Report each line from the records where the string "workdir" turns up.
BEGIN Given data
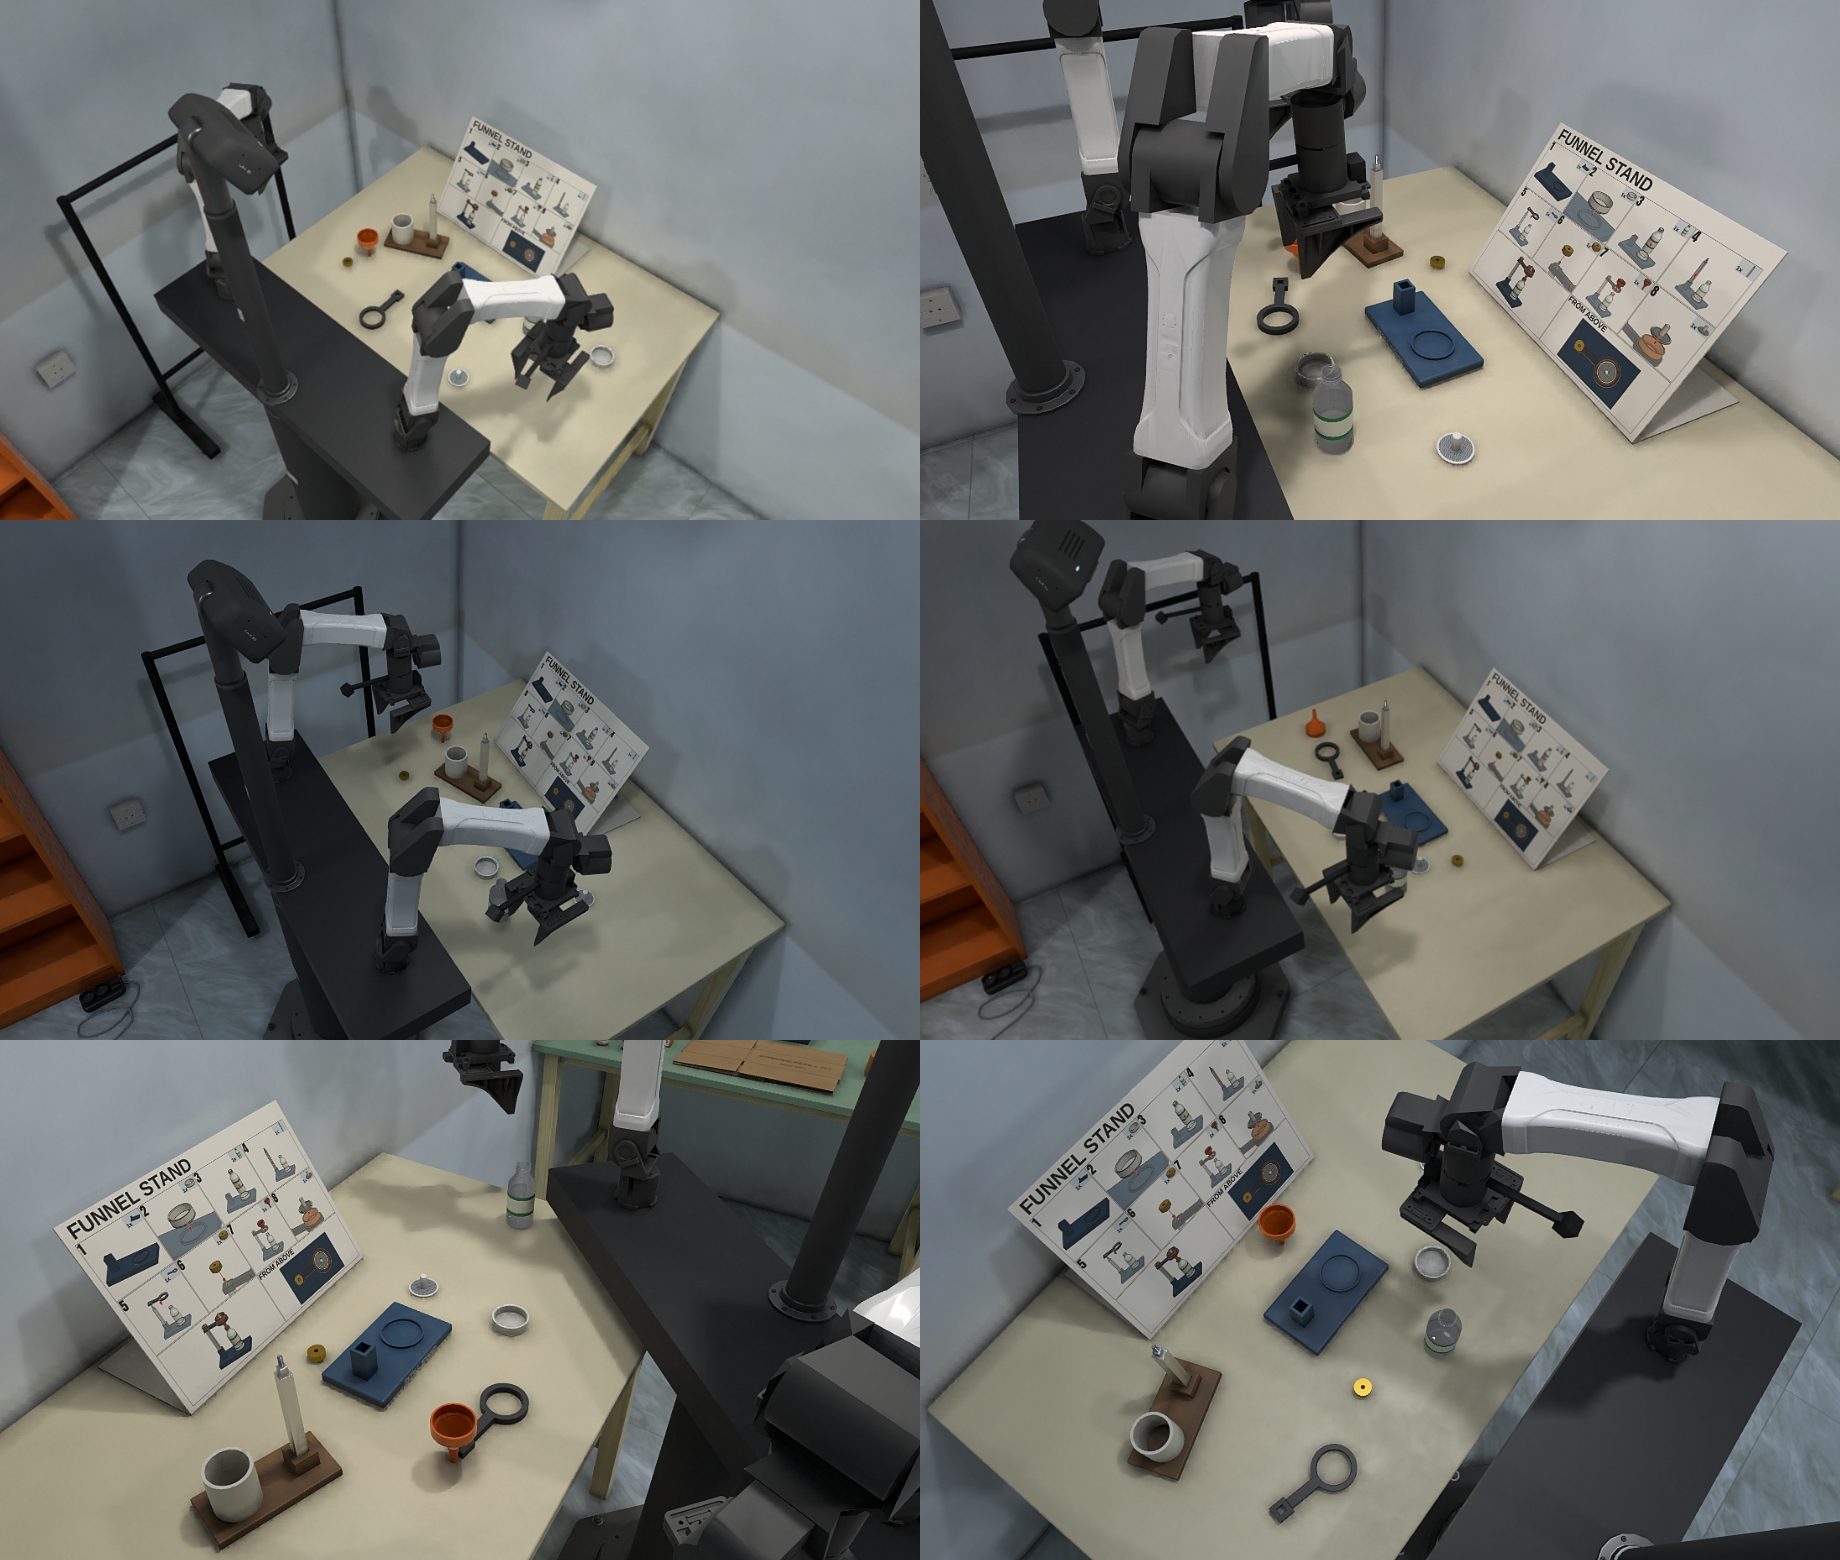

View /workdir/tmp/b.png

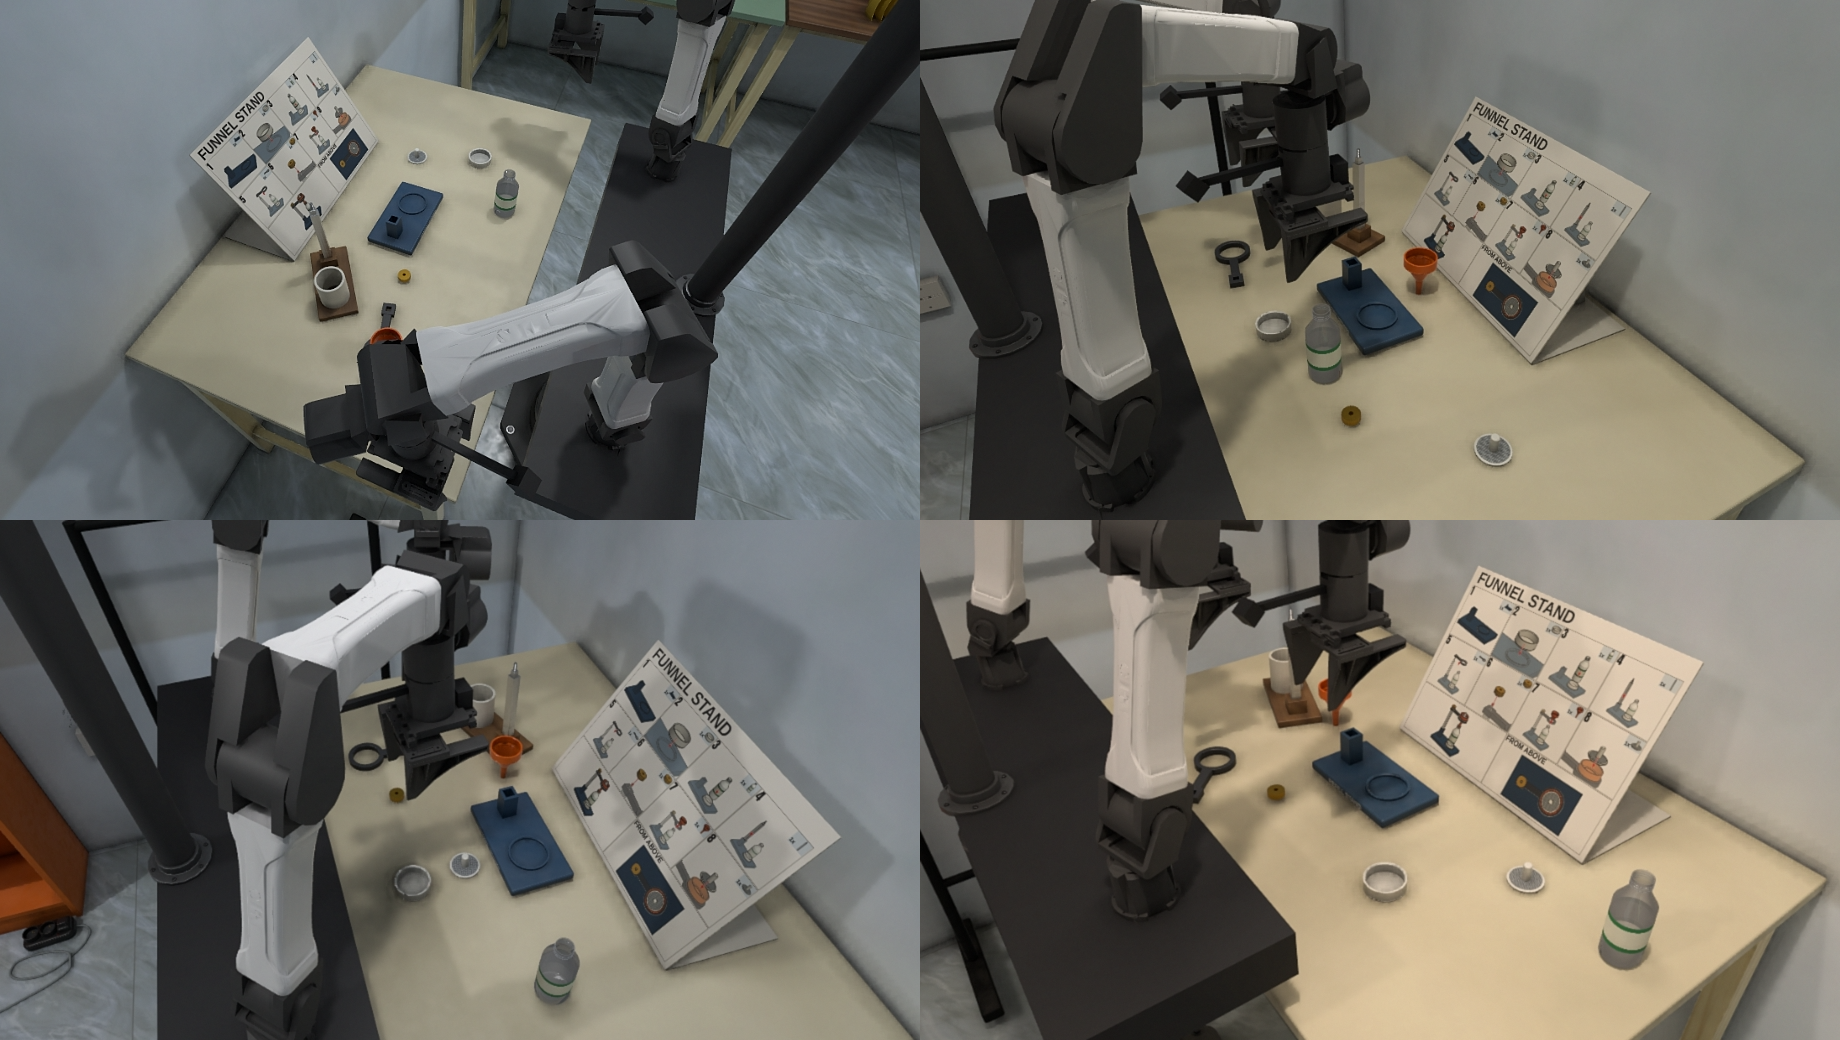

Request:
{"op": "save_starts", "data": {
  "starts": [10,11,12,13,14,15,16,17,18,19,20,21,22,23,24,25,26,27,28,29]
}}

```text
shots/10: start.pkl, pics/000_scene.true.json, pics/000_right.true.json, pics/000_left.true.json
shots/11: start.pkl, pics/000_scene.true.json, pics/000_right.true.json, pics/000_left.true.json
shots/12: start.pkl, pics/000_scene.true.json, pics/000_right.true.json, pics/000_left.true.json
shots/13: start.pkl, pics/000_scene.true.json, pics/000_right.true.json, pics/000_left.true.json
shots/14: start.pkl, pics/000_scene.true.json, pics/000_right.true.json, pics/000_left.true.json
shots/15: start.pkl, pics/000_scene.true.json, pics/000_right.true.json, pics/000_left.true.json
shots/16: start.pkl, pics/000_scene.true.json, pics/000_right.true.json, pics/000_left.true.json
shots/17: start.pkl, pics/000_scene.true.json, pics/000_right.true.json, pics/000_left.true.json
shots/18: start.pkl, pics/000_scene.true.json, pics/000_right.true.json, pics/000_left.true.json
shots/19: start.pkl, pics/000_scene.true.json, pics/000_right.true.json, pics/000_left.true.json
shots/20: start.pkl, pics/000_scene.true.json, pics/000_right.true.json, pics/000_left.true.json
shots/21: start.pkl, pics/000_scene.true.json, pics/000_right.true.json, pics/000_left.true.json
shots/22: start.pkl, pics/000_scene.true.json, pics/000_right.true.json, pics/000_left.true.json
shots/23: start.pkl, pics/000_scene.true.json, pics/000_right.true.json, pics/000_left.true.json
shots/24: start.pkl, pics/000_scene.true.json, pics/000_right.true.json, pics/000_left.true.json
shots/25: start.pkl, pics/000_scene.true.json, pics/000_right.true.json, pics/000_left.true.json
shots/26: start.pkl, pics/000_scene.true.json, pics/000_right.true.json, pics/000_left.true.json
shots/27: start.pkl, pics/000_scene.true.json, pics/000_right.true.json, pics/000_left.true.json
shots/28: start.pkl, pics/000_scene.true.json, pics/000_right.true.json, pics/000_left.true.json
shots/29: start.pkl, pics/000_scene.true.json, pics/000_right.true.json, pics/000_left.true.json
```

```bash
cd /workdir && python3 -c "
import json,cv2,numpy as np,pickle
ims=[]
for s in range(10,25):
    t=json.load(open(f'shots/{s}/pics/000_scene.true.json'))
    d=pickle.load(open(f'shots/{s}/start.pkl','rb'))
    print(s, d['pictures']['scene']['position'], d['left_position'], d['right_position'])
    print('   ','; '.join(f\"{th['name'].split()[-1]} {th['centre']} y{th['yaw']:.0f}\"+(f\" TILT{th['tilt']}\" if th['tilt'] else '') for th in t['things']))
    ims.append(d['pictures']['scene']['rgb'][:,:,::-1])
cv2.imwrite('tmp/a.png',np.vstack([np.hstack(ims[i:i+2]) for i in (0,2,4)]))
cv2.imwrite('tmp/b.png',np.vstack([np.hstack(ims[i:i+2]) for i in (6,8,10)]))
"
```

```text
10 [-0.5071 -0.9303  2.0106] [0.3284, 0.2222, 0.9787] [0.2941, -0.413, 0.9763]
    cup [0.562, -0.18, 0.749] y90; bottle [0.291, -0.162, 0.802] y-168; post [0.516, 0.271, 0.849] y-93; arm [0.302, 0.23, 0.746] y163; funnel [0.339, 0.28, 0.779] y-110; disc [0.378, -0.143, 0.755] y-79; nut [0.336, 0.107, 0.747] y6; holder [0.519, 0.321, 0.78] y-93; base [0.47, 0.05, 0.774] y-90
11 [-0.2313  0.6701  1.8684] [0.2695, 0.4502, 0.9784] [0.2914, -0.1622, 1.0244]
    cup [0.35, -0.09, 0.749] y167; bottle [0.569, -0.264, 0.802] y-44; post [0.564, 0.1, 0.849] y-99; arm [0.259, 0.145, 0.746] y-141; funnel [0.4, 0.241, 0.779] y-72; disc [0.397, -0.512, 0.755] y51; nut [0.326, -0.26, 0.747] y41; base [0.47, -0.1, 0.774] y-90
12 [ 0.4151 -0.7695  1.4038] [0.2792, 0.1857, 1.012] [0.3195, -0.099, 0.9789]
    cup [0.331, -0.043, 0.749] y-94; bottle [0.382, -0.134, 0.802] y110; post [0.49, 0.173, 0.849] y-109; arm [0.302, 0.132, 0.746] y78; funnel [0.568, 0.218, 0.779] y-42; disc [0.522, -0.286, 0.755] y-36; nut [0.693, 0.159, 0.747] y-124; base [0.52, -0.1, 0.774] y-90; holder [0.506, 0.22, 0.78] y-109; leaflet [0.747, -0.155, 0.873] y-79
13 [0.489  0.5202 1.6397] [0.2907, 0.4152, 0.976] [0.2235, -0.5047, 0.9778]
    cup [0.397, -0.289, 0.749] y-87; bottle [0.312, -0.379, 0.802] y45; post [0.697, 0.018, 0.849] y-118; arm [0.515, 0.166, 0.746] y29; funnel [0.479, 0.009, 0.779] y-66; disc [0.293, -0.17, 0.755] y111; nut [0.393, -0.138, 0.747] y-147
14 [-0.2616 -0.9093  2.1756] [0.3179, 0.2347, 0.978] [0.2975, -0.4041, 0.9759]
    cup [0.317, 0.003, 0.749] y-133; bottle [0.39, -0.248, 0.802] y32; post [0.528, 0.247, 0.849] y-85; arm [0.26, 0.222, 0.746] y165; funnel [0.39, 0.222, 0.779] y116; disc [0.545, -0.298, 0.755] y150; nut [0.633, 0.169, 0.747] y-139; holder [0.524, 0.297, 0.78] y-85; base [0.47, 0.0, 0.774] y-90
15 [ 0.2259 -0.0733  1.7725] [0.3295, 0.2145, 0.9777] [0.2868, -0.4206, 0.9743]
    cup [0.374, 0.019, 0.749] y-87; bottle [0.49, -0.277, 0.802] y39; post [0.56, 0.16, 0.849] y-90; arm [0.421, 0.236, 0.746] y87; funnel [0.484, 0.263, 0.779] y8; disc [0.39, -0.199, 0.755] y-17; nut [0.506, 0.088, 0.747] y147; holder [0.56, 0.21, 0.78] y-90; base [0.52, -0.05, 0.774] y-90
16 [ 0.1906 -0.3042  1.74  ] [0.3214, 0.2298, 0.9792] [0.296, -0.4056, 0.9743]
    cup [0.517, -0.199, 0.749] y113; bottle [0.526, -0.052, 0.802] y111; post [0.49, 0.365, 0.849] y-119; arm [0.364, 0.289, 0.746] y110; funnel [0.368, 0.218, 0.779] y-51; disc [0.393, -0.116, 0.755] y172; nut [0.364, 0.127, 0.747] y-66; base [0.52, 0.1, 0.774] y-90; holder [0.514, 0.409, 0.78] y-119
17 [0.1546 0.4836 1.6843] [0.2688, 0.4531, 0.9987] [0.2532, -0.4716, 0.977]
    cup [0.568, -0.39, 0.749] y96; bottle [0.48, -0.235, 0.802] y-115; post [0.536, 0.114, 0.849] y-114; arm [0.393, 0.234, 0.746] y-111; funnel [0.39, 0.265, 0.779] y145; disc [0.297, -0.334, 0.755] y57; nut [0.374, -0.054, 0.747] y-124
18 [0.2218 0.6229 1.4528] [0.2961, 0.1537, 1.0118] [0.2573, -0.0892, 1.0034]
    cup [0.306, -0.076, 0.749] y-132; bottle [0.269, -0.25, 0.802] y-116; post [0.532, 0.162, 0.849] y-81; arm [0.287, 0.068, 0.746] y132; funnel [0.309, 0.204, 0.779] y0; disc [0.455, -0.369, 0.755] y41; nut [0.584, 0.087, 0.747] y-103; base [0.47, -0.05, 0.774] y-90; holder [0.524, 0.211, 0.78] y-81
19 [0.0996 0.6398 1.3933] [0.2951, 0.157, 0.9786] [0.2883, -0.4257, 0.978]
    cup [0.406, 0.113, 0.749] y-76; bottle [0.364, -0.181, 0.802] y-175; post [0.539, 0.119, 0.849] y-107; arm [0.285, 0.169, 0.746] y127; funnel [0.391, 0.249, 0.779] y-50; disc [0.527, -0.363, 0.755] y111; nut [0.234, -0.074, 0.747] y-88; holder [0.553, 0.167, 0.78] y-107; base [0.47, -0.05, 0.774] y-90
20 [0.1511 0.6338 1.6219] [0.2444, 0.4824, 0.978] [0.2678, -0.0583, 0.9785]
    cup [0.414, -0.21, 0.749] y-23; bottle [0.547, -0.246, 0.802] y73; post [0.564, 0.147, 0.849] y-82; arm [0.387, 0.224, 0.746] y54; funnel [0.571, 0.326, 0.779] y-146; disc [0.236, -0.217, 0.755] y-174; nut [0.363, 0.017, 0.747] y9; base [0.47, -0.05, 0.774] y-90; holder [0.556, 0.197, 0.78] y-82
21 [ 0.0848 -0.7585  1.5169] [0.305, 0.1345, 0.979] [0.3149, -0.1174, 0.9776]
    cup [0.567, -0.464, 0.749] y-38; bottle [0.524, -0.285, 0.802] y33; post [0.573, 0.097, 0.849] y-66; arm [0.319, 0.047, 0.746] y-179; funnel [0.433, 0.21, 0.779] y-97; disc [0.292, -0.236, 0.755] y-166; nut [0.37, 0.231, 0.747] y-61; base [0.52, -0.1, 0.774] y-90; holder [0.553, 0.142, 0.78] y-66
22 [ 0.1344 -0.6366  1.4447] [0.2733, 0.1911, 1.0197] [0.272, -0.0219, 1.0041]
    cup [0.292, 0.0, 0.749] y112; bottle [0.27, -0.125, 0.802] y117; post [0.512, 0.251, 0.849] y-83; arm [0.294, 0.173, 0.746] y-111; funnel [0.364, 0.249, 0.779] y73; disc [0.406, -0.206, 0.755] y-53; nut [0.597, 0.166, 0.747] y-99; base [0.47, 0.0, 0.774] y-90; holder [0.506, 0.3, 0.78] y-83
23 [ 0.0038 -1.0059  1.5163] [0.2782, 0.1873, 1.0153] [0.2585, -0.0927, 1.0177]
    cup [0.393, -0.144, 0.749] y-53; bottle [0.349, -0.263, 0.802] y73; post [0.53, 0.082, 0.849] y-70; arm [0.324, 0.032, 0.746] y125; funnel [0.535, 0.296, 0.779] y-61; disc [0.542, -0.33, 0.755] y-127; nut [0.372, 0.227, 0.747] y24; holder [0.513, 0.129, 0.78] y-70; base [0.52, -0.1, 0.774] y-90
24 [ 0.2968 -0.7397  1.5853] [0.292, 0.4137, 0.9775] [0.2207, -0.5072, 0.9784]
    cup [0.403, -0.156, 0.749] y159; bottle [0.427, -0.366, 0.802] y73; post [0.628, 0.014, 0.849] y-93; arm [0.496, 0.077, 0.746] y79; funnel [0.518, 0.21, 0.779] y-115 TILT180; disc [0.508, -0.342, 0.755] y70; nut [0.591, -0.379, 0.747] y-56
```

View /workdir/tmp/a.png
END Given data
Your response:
View /workdir/tmp/b.png
cd /workdir && python3 -c "
View /workdir/tmp/a.png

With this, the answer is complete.